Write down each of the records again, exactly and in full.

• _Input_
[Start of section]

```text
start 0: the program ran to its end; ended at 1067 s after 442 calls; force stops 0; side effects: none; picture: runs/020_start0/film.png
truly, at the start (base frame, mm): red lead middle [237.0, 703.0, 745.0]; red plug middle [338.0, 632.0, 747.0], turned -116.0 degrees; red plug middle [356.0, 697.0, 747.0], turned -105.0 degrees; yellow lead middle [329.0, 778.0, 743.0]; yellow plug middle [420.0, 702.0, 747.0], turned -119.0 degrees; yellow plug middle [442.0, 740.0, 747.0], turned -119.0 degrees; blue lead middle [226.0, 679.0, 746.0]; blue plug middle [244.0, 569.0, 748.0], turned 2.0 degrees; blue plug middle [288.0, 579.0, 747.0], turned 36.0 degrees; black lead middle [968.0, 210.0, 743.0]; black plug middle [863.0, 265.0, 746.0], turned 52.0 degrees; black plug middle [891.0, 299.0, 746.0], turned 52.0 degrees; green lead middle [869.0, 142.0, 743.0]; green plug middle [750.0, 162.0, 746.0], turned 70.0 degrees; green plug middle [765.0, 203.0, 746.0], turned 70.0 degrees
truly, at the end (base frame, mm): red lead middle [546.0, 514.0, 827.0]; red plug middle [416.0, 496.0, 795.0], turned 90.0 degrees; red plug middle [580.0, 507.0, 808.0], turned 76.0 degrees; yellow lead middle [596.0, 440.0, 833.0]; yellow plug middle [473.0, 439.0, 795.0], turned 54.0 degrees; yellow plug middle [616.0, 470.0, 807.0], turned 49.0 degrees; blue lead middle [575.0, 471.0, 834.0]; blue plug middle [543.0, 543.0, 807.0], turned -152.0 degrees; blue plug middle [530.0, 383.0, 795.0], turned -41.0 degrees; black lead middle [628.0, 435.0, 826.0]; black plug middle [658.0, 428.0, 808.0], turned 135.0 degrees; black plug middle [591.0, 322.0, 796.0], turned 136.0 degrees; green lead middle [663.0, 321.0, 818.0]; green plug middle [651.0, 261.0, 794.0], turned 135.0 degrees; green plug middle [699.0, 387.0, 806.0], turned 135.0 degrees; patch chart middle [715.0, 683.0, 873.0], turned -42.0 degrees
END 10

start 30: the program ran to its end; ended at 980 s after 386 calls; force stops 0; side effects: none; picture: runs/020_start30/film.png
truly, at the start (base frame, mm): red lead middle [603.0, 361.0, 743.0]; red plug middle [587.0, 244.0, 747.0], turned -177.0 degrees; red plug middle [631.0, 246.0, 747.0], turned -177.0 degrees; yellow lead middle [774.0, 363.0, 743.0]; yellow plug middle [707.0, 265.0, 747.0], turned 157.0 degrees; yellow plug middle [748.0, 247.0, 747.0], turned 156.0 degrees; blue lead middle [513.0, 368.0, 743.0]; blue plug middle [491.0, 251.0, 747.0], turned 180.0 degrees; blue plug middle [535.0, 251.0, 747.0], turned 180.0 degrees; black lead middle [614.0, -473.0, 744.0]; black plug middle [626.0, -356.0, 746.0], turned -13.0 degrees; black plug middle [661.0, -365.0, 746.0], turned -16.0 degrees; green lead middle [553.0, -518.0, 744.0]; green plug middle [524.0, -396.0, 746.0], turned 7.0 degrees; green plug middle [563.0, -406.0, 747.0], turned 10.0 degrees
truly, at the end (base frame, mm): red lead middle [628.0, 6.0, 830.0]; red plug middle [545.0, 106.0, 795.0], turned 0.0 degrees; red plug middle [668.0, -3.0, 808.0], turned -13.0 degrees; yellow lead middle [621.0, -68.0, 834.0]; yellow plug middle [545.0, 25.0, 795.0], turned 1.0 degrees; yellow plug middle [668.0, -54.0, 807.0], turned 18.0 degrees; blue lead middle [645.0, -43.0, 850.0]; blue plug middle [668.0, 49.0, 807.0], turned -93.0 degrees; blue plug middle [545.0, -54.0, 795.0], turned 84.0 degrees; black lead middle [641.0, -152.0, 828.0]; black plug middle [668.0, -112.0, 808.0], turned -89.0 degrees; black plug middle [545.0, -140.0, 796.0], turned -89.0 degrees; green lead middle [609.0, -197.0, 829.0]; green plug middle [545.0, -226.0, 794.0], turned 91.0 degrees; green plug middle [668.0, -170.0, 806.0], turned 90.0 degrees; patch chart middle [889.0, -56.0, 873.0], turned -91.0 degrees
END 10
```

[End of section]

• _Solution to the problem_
```text
start 0: the program ran to its end; ended at 1067 s after 442 calls; force stops 0; side effects: none; picture: runs/020_start0/film.png
truly, at the start (base frame, mm): red lead middle [237.0, 703.0, 745.0]; red plug middle [338.0, 632.0, 747.0], turned -116.0 degrees; red plug middle [356.0, 697.0, 747.0], turned -105.0 degrees; yellow lead middle [329.0, 778.0, 743.0]; yellow plug middle [420.0, 702.0, 747.0], turned -119.0 degrees; yellow plug middle [442.0, 740.0, 747.0], turned -119.0 degrees; blue lead middle [226.0, 679.0, 746.0]; blue plug middle [244.0, 569.0, 748.0], turned 2.0 degrees; blue plug middle [288.0, 579.0, 747.0], turned 36.0 degrees; black lead middle [968.0, 210.0, 743.0]; black plug middle [863.0, 265.0, 746.0], turned 52.0 degrees; black plug middle [891.0, 299.0, 746.0], turned 52.0 degrees; green lead middle [869.0, 142.0, 743.0]; green plug middle [750.0, 162.0, 746.0], turned 70.0 degrees; green plug middle [765.0, 203.0, 746.0], turned 70.0 degrees
truly, at the end (base frame, mm): red lead middle [546.0, 514.0, 827.0]; red plug middle [416.0, 496.0, 795.0], turned 90.0 degrees; red plug middle [580.0, 507.0, 808.0], turned 76.0 degrees; yellow lead middle [596.0, 440.0, 833.0]; yellow plug middle [473.0, 439.0, 795.0], turned 54.0 degrees; yellow plug middle [616.0, 470.0, 807.0], turned 49.0 degrees; blue lead middle [575.0, 471.0, 834.0]; blue plug middle [543.0, 543.0, 807.0], turned -152.0 degrees; blue plug middle [530.0, 383.0, 795.0], turned -41.0 degrees; black lead middle [628.0, 435.0, 826.0]; black plug middle [658.0, 428.0, 808.0], turned 135.0 degrees; black plug middle [591.0, 322.0, 796.0], turned 136.0 degrees; green lead middle [663.0, 321.0, 818.0]; green plug middle [651.0, 261.0, 794.0], turned 135.0 degrees; green plug middle [699.0, 387.0, 806.0], turned 135.0 degrees; patch chart middle [715.0, 683.0, 873.0], turned -42.0 degrees
END 10

start 30: the program ran to its end; ended at 980 s after 386 calls; force stops 0; side effects: none; picture: runs/020_start30/film.png
truly, at the start (base frame, mm): red lead middle [603.0, 361.0, 743.0]; red plug middle [587.0, 244.0, 747.0], turned -177.0 degrees; red plug middle [631.0, 246.0, 747.0], turned -177.0 degrees; yellow lead middle [774.0, 363.0, 743.0]; yellow plug middle [707.0, 265.0, 747.0], turned 157.0 degrees; yellow plug middle [748.0, 247.0, 747.0], turned 156.0 degrees; blue lead middle [513.0, 368.0, 743.0]; blue plug middle [491.0, 251.0, 747.0], turned 180.0 degrees; blue plug middle [535.0, 251.0, 747.0], turned 180.0 degrees; black lead middle [614.0, -473.0, 744.0]; black plug middle [626.0, -356.0, 746.0], turned -13.0 degrees; black plug middle [661.0, -365.0, 746.0], turned -16.0 degrees; green lead middle [553.0, -518.0, 744.0]; green plug middle [524.0, -396.0, 746.0], turned 7.0 degrees; green plug middle [563.0, -406.0, 747.0], turned 10.0 degrees
truly, at the end (base frame, mm): red lead middle [628.0, 6.0, 830.0]; red plug middle [545.0, 106.0, 795.0], turned 0.0 degrees; red plug middle [668.0, -3.0, 808.0], turned -13.0 degrees; yellow lead middle [621.0, -68.0, 834.0]; yellow plug middle [545.0, 25.0, 795.0], turned 1.0 degrees; yellow plug middle [668.0, -54.0, 807.0], turned 18.0 degrees; blue lead middle [645.0, -43.0, 850.0]; blue plug middle [668.0, 49.0, 807.0], turned -93.0 degrees; blue plug middle [545.0, -54.0, 795.0], turned 84.0 degrees; black lead middle [641.0, -152.0, 828.0]; black plug middle [668.0, -112.0, 808.0], turned -89.0 degrees; black plug middle [545.0, -140.0, 796.0], turned -89.0 degrees; green lead middle [609.0, -197.0, 829.0]; green plug middle [545.0, -226.0, 794.0], turned 91.0 degrees; green plug middle [668.0, -170.0, 806.0], turned 90.0 degrees; patch chart middle [889.0, -56.0, 873.0], turned -91.0 degrees
END 10
```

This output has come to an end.